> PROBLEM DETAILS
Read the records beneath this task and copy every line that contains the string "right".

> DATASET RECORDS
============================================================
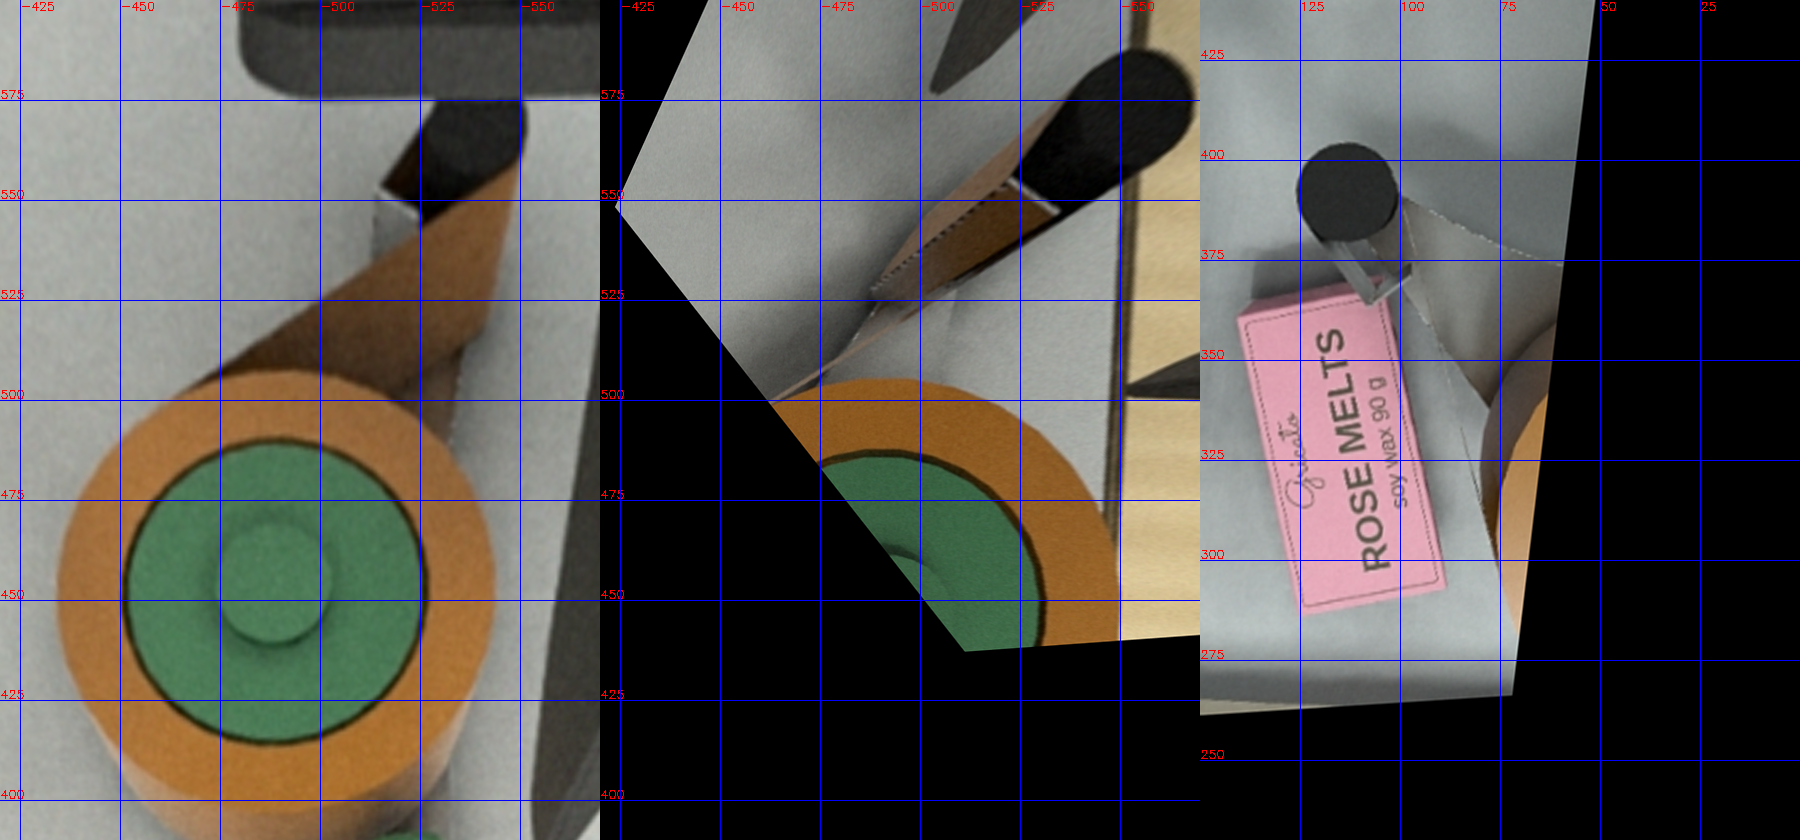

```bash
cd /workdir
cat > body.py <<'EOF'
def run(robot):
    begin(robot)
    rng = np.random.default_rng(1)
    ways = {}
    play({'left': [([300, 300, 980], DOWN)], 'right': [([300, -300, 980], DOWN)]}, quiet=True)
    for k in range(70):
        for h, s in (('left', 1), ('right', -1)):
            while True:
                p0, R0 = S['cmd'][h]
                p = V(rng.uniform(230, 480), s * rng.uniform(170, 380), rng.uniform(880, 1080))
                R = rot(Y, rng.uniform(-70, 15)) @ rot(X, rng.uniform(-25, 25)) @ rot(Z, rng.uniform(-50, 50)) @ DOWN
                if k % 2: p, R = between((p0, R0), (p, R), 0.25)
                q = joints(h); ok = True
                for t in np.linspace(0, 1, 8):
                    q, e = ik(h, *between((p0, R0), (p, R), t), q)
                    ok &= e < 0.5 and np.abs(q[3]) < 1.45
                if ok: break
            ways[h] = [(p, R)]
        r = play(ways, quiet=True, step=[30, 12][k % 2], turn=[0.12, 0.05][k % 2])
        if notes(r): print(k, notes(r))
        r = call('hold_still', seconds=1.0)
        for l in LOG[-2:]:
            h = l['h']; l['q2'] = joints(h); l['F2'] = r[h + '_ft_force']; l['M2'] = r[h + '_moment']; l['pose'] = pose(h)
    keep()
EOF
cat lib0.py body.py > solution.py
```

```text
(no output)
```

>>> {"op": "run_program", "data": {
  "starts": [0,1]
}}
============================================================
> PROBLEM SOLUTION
    play({'left': [([300, 300, 980], DOWN)], 'right': [([300, -300, 980], DOWN)]}, quiet=True)
        for h, s in (('left', 1), ('right', -1)):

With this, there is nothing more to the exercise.